Именно неудача сего начинания обуславливает выдвижение природы на подобную роль (точнее, неких (тавтологически) "величественных" её проявлений).
"Удивление, которое граничит с испугом, ужас и священный трепет, которые охватывают зрителя при виде поднимающихся к небу горных массивов, глубоких ущелий и бушующих в них вод, сумрачных, располагающих к меланхолическому размышлению пустынь и т.д., если он знает, что находится в безопасности (выделено мной, Д. С.), не есть действительный страх, а только попытка вникнуть во все это воображением, чтобы почувствовать силу этой же способности, соединить вызванное этим волнение души со спокойным её состоянием и таким образом стать выше природы внутри нас самих, стало быть, природы вне нас, поскольку она может влиять на наше самочувствие". [29]
Однако непредвзятый взгляд на данную сферу позволяет усмотреть её проявления в значительно большем числе феноменов (например, вся сфера религиозных чувств вкупе с предшествующей "мифологичностью" и "ритуалом" целиком основана предчувствием, в словесной интерпретации получившем обличие "невыразимого", "величественного", даже непостижимого идеала величественности). Если же последовательнее провести отнесение данного "чувства" к некой абстрактной "предметности", то вскоре уясняется, что границы последней ничем не определены; весь мир человека получает своё первичное определение в свете подобной "установки"; и именно восприятие "природы" в таком свете предстаёт неким остаточным феноменом; в нём лишь отражается всеобщность, задающая рамки человеческого восприятия (и даже в этом восприятии на первый план выступает гордость и независимость человека, его непокорность стихии и смелость противостояния, но вовсе не знание того, что он "находится в безопасности" и пр.; увы, в этом аналитическом и по всей видимости отстраненном суждении отчетливо слышны отзвуки оценки трагедии Аристотелем, разумеется, небеспочвенные).

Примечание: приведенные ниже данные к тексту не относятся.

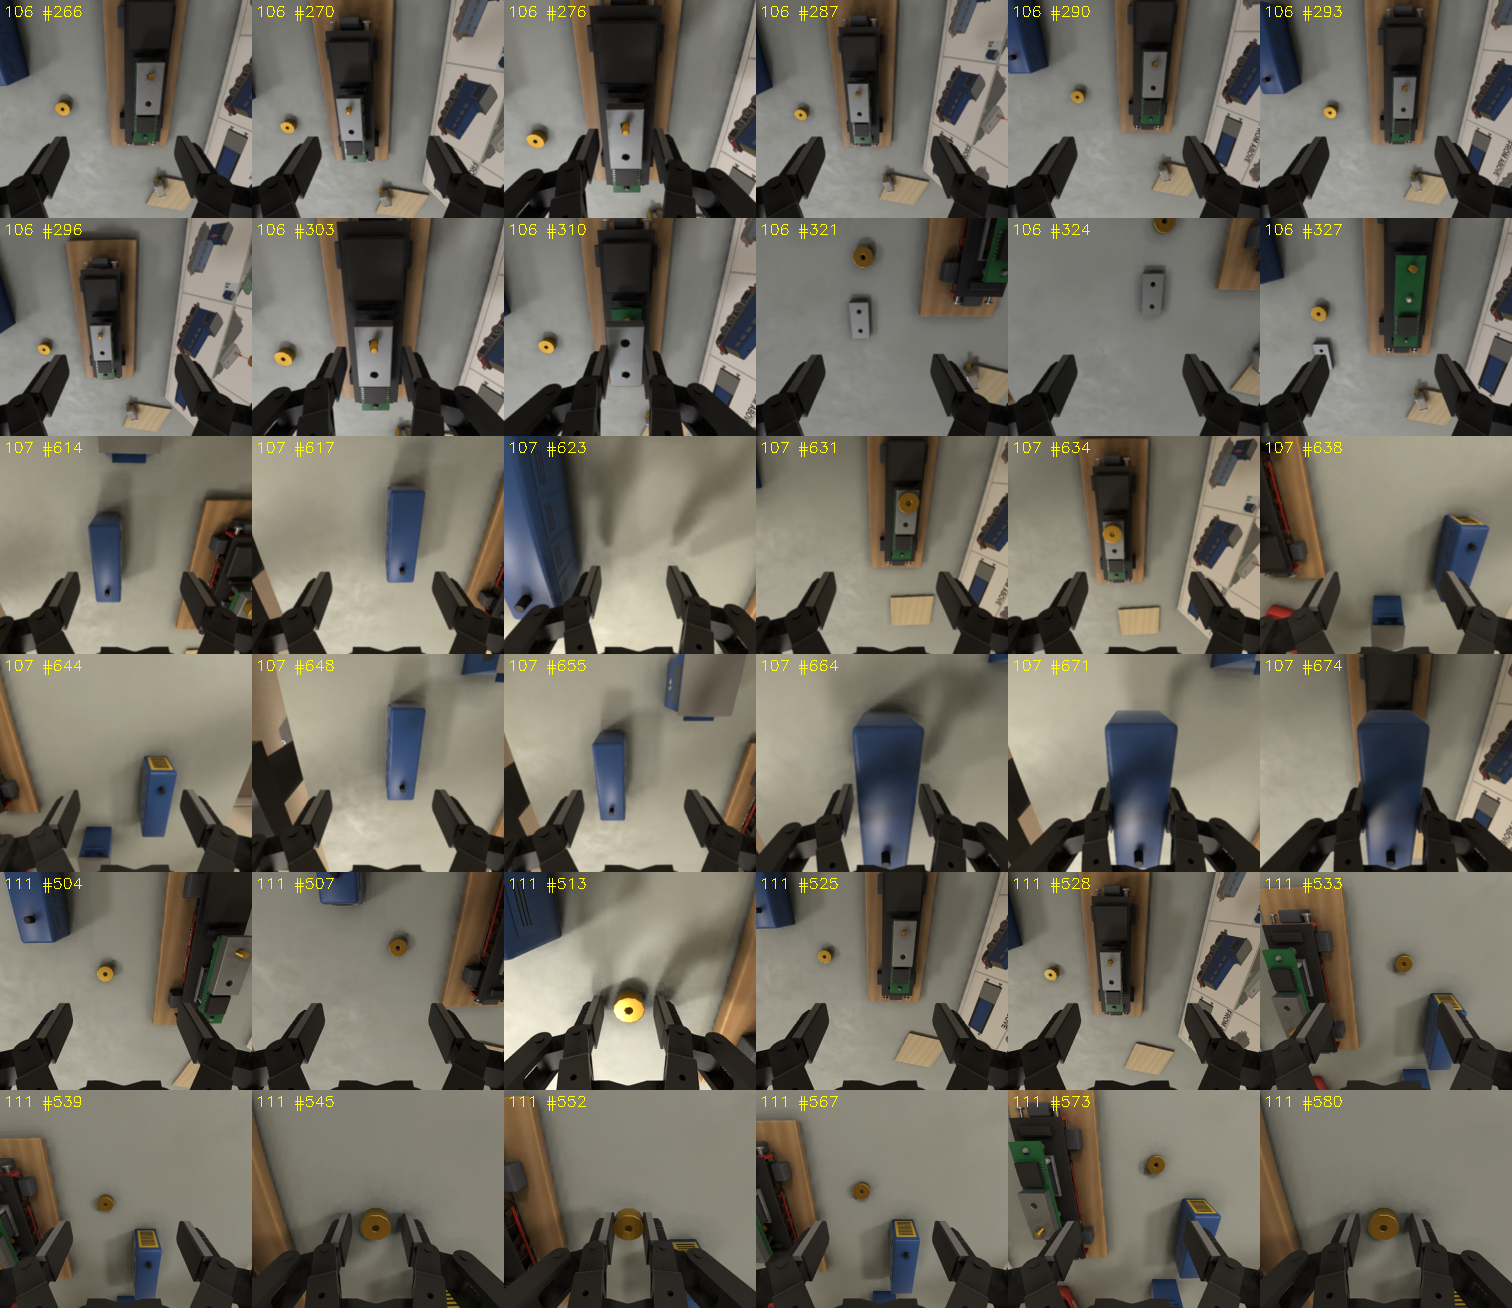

Восприятие возвышенного непосредственно; именно оно, размечая мир, накрывает стол разуму, судящему итоги; никакого первичного сопоставления восприятия с разумным масштабом происходящего при этом как-раз не происходит (точнее, такое сопоставление выступает следствием длительного исторического развития "чувства вкуса", обретающего материал и почву в таком до-сознательном и, повторим, непосредственном ощущении; отголоском подобной непосредственности выступает резюме относительно бесспорности вкуса, прямо и непосредственно противоречащее очевидной возможности его развития и "развитости"; истоки подобного противоречия и заключены в невозможности разумной экспликации суждений вкуса; не вкус подчиняется суждению разума, но, напротив, разум ориентирован вкусом и его "суждениями").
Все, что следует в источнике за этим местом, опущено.